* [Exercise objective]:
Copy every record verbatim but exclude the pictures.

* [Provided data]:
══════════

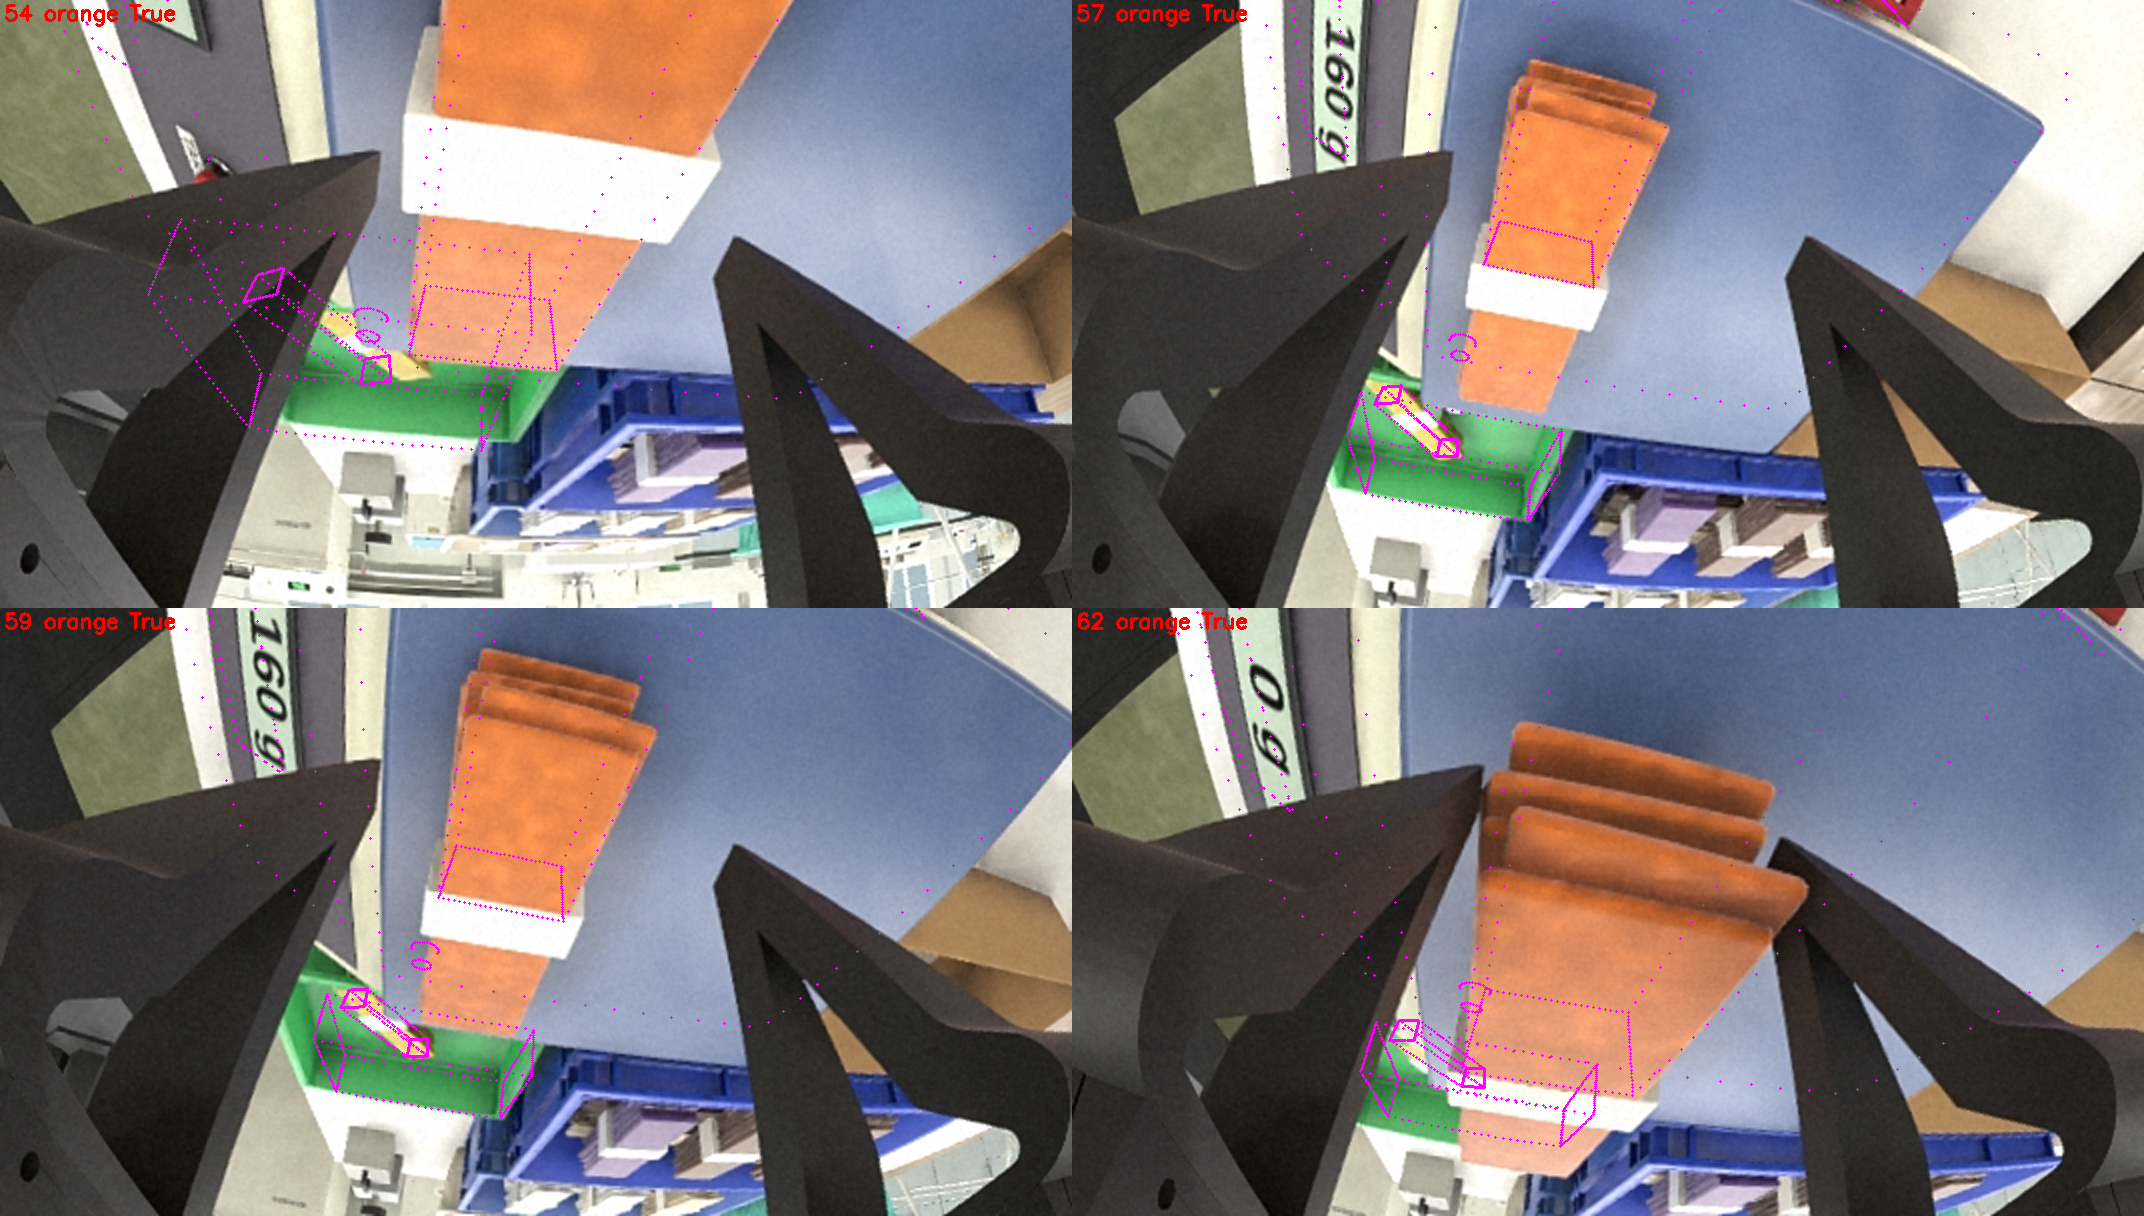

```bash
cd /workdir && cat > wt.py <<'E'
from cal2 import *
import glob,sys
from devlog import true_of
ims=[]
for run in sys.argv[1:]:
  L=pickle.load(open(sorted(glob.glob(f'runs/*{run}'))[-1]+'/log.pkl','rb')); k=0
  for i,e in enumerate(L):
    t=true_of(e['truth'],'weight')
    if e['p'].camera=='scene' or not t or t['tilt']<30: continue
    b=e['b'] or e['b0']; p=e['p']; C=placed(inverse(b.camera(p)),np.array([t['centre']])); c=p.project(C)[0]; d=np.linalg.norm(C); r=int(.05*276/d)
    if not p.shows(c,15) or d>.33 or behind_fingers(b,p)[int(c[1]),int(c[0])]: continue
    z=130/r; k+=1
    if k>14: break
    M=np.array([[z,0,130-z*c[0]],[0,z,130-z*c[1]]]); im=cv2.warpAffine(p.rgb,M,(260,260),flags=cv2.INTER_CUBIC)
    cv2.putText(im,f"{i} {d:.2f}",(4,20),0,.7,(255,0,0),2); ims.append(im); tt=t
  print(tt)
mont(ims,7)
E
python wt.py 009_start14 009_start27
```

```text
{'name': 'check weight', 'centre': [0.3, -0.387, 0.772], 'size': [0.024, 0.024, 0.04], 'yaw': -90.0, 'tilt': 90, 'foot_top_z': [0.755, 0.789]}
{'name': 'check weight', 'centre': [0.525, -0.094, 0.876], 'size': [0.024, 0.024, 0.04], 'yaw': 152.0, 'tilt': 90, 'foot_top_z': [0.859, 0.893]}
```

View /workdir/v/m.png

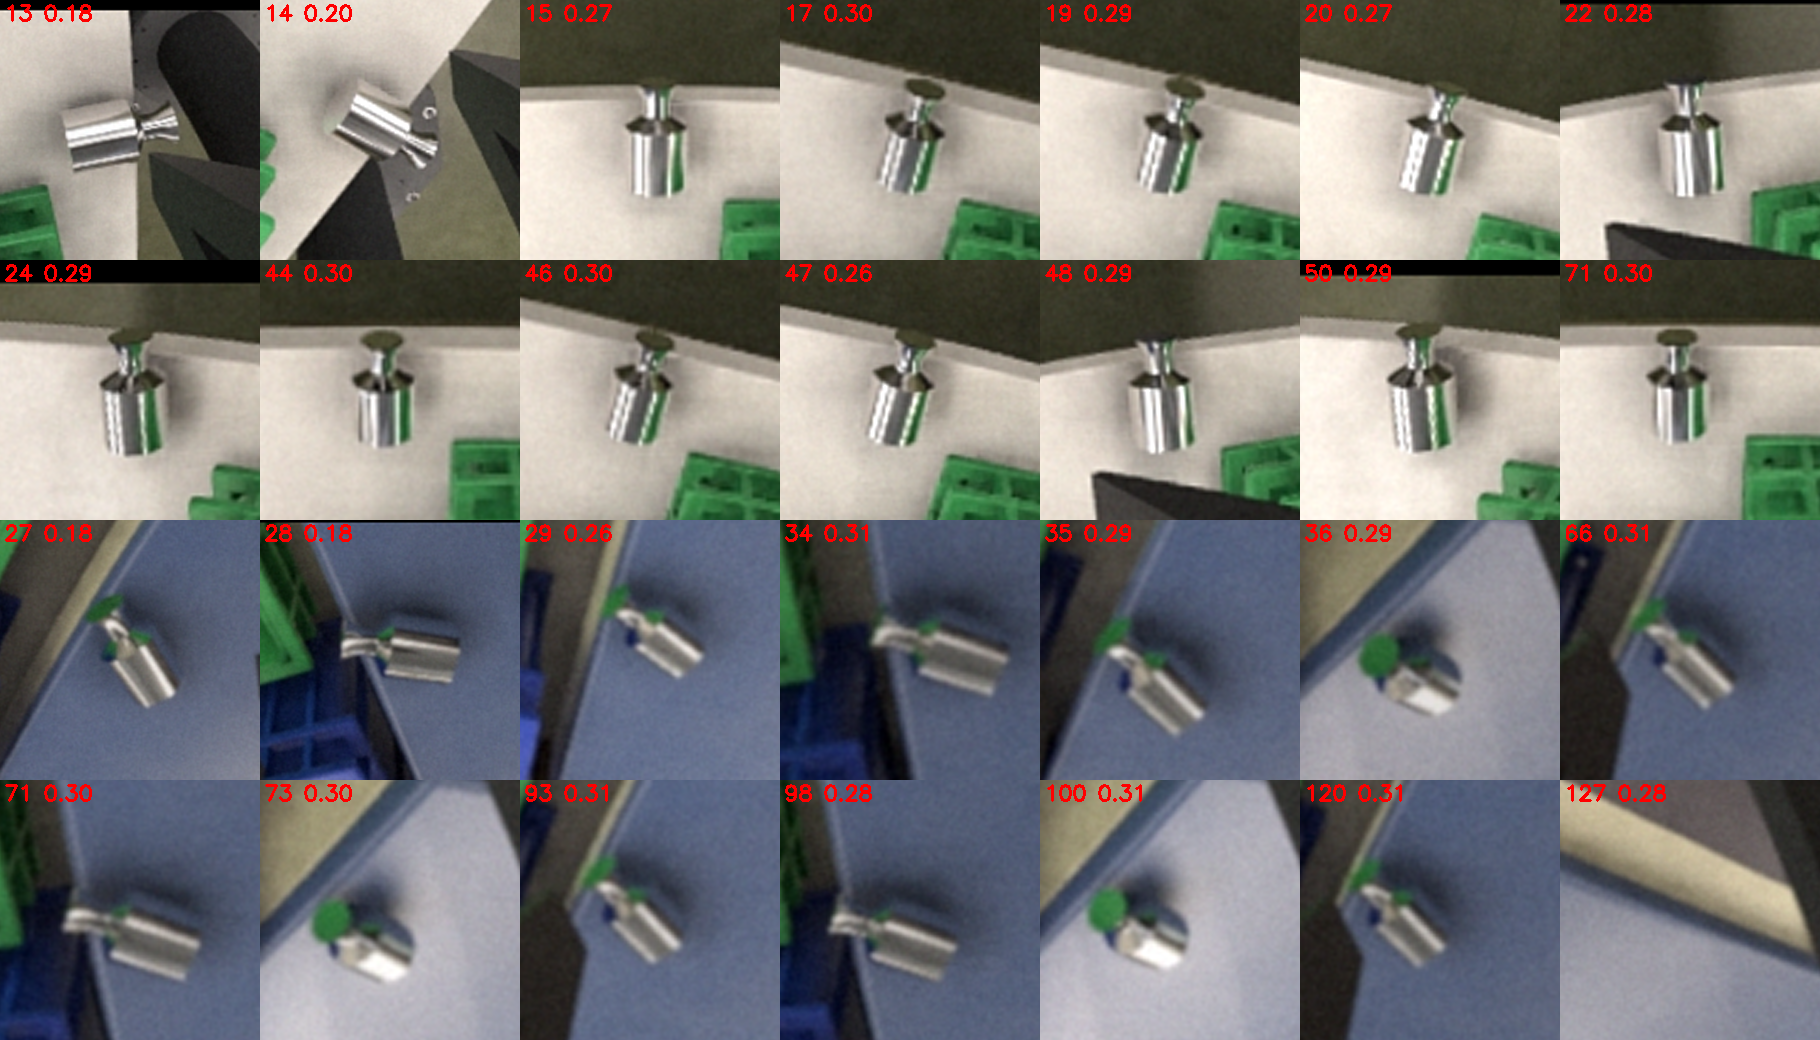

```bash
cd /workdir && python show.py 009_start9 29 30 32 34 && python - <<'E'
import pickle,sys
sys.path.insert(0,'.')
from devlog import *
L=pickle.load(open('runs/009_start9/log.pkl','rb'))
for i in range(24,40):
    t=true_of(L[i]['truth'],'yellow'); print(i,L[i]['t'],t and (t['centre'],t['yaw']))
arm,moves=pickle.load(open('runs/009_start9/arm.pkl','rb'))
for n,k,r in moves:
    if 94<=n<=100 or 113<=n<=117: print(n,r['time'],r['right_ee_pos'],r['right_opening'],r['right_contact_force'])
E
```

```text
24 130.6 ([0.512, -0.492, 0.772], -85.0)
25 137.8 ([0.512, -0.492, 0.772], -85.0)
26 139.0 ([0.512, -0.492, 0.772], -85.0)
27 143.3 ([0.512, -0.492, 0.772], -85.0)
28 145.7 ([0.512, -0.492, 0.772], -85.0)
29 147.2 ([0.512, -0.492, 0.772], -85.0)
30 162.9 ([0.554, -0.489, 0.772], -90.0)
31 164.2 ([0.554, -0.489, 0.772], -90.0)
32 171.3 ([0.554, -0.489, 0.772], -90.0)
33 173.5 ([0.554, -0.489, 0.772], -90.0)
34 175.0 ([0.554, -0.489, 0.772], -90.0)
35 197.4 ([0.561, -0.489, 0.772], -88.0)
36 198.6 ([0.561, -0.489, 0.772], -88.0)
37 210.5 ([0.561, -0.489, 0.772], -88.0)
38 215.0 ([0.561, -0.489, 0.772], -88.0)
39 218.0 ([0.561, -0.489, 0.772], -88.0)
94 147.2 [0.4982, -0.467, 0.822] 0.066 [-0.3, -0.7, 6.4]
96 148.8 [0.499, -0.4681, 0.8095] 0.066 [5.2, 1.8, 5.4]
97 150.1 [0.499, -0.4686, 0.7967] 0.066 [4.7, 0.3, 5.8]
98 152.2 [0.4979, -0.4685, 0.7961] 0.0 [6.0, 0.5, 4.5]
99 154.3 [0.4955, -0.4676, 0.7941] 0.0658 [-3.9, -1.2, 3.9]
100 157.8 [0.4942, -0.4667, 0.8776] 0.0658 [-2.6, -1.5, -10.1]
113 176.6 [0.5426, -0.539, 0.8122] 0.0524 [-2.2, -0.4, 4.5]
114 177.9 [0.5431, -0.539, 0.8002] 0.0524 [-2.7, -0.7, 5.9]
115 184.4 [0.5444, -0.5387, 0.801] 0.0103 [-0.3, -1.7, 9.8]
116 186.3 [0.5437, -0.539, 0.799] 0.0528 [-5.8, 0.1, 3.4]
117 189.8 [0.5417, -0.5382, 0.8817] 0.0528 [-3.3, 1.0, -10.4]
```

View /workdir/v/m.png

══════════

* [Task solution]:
```bash
cd /workdir && cat > wt.py <<'E'
from cal2 import *
import glob,sys
from devlog import true_of
ims=[]
for run in sys.argv[1:]:
  L=pickle.load(open(sorted(glob.glob(f'runs/*{run}'))[-1]+'/log.pkl','rb')); k=0
  for i,e in enumerate(L):
    t=true_of(e['truth'],'weight')
    if e['p'].camera=='scene' or not t or t['tilt']<30: continue
    b=e['b'] or e['b0']; p=e['p']; C=placed(inverse(b.camera(p)),np.array([t['centre']])); c=p.project(C)[0]; d=np.linalg.norm(C); r=int(.05*276/d)
    if not p.shows(c,15) or d>.33 or behind_fingers(b,p)[int(c[1]),int(c[0])]: continue
    z=130/r; k+=1
    if k>14: break
    M=np.array([[z,0,130-z*c[0]],[0,z,130-z*c[1]]]); im=cv2.warpAffine(p.rgb,M,(260,260),flags=cv2.INTER_CUBIC)
    cv2.putText(im,f"{i} {d:.2f}",(4,20),0,.7,(255,0,0),2); ims.append(im); tt=t
  print(tt)
mont(ims,7)
E
python wt.py 009_start14 009_start27
```

```text
{'name': 'check weight', 'centre': [0.3, -0.387, 0.772], 'size': [0.024, 0.024, 0.04], 'yaw': -90.0, 'tilt': 90, 'foot_top_z': [0.755, 0.789]}
{'name': 'check weight', 'centre': [0.525, -0.094, 0.876], 'size': [0.024, 0.024, 0.04], 'yaw': 152.0, 'tilt': 90, 'foot_top_z': [0.859, 0.893]}
```

View /workdir/v/m.png


```bash
cd /workdir && python show.py 009_start9 29 30 32 34 && python - <<'E'
import pickle,sys
sys.path.insert(0,'.')
from devlog import *
L=pickle.load(open('runs/009_start9/log.pkl','rb'))
for i in range(24,40):
    t=true_of(L[i]['truth'],'yellow'); print(i,L[i]['t'],t and (t['centre'],t['yaw']))
arm,moves=pickle.load(open('runs/009_start9/arm.pkl','rb'))
for n,k,r in moves:
    if 94<=n<=100 or 113<=n<=117: print(n,r['time'],r['right_ee_pos'],r['right_opening'],r['right_contact_force'])
E
```

```text
24 130.6 ([0.512, -0.492, 0.772], -85.0)
25 137.8 ([0.512, -0.492, 0.772], -85.0)
26 139.0 ([0.512, -0.492, 0.772], -85.0)
27 143.3 ([0.512, -0.492, 0.772], -85.0)
28 145.7 ([0.512, -0.492, 0.772], -85.0)
29 147.2 ([0.512, -0.492, 0.772], -85.0)
30 162.9 ([0.554, -0.489, 0.772], -90.0)
31 164.2 ([0.554, -0.489, 0.772], -90.0)
32 171.3 ([0.554, -0.489, 0.772], -90.0)
33 173.5 ([0.554, -0.489, 0.772], -90.0)
34 175.0 ([0.554, -0.489, 0.772], -90.0)
35 197.4 ([0.561, -0.489, 0.772], -88.0)
36 198.6 ([0.561, -0.489, 0.772], -88.0)
37 210.5 ([0.561, -0.489, 0.772], -88.0)
38 215.0 ([0.561, -0.489, 0.772], -88.0)
39 218.0 ([0.561, -0.489, 0.772], -88.0)
94 147.2 [0.4982, -0.467, 0.822] 0.066 [-0.3, -0.7, 6.4]
96 148.8 [0.499, -0.4681, 0.8095] 0.066 [5.2, 1.8, 5.4]
97 150.1 [0.499, -0.4686, 0.7967] 0.066 [4.7, 0.3, 5.8]
98 152.2 [0.4979, -0.4685, 0.7961] 0.0 [6.0, 0.5, 4.5]
99 154.3 [0.4955, -0.4676, 0.7941] 0.0658 [-3.9, -1.2, 3.9]
100 157.8 [0.4942, -0.4667, 0.8776] 0.0658 [-2.6, -1.5, -10.1]
113 176.6 [0.5426, -0.539, 0.8122] 0.0524 [-2.2, -0.4, 4.5]
114 177.9 [0.5431, -0.539, 0.8002] 0.0524 [-2.7, -0.7, 5.9]
115 184.4 [0.5444, -0.5387, 0.801] 0.0103 [-0.3, -1.7, 9.8]
116 186.3 [0.5437, -0.539, 0.799] 0.0528 [-5.8, 0.1, 3.4]
117 189.8 [0.5417, -0.5382, 0.8817] 0.0528 [-3.3, 1.0, -10.4]
```

View /workdir/v/m.png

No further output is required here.